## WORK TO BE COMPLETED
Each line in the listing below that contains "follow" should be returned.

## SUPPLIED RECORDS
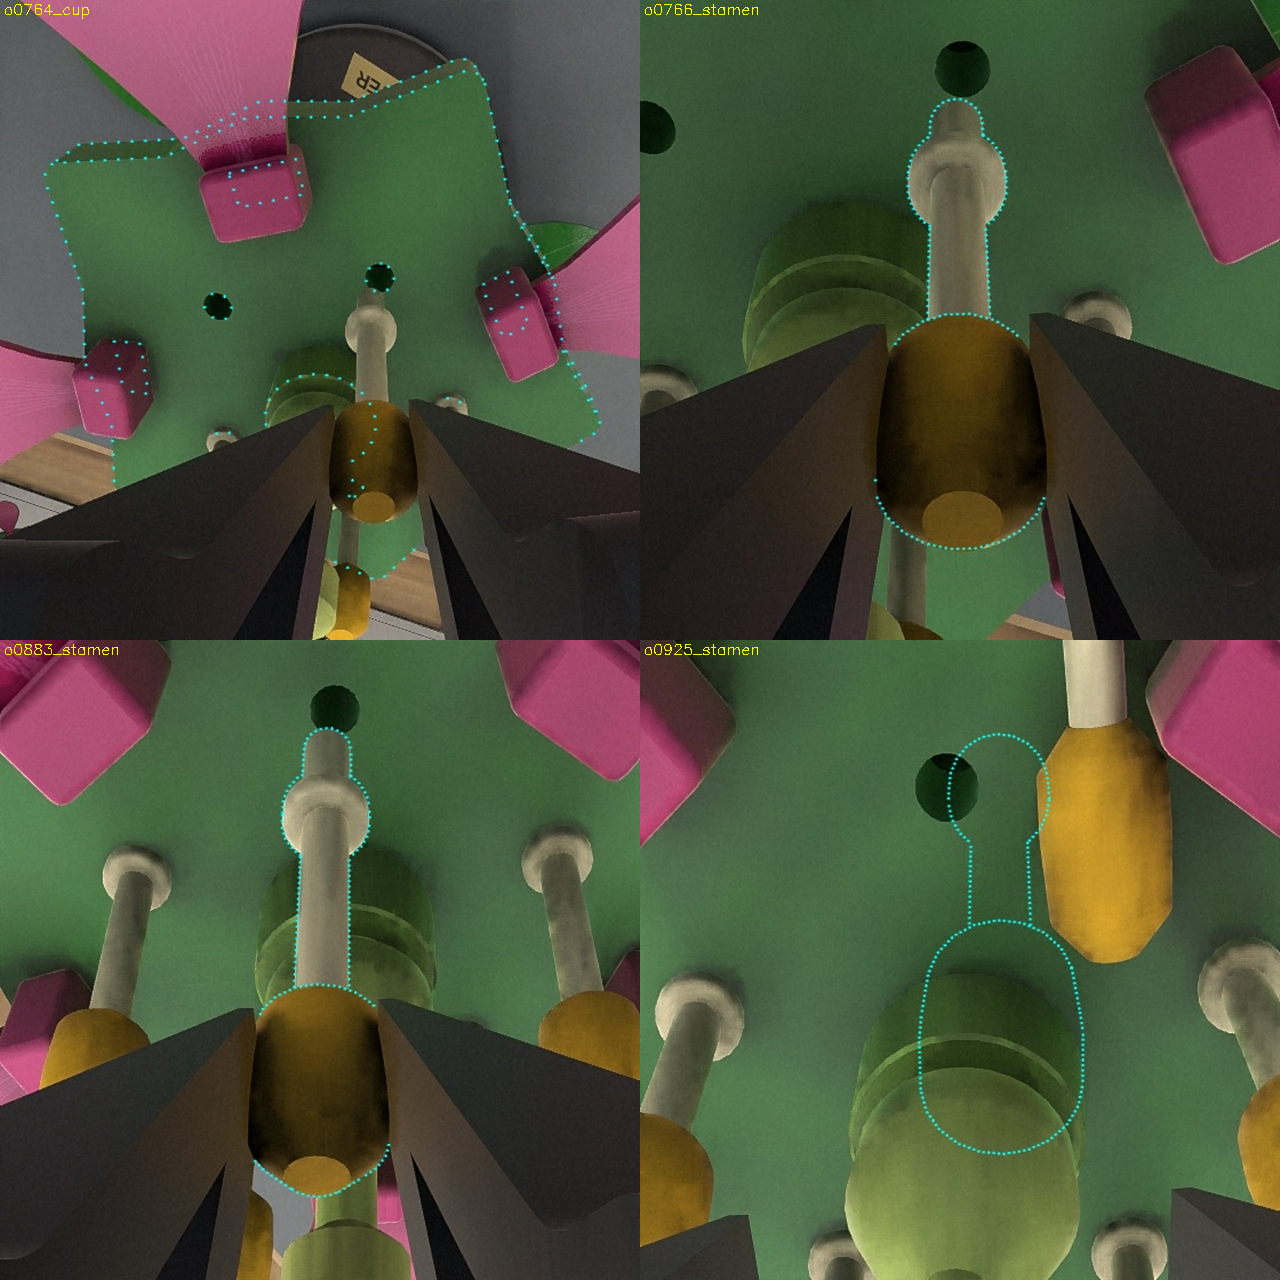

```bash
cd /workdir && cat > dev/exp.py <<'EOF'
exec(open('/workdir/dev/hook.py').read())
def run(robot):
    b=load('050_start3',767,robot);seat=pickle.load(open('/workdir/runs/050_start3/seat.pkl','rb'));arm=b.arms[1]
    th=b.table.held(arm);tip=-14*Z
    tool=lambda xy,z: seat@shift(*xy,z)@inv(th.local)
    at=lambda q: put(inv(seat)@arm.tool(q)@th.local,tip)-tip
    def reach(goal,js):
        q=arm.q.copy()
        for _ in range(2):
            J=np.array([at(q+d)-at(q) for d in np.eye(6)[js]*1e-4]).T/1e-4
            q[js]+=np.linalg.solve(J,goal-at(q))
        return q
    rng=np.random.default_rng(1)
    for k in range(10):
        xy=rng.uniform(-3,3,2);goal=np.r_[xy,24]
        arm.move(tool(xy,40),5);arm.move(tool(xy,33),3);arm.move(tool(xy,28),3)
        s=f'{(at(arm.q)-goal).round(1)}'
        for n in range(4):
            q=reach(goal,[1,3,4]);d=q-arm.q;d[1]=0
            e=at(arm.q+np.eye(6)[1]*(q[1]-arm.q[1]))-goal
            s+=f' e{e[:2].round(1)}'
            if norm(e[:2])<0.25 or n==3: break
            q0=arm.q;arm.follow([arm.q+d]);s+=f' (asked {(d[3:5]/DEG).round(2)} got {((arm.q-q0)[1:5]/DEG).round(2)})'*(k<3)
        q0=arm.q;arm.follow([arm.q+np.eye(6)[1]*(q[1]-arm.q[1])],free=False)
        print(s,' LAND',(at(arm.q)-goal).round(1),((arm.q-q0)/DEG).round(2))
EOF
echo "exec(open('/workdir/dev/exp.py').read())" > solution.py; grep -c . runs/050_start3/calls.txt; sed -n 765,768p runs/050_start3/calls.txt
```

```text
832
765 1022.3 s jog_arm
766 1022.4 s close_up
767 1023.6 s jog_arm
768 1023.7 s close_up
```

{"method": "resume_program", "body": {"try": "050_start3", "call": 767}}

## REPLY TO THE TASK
            q0=arm.q;arm.follow([arm.q+d]);s+=f' (asked {(d[3:5]/DEG).round(2)} got {((arm.q-q0)[1:5]/DEG).round(2)})'*(k<3)
        q0=arm.q;arm.follow([arm.q+np.eye(6)[1]*(q[1]-arm.q[1])],free=False)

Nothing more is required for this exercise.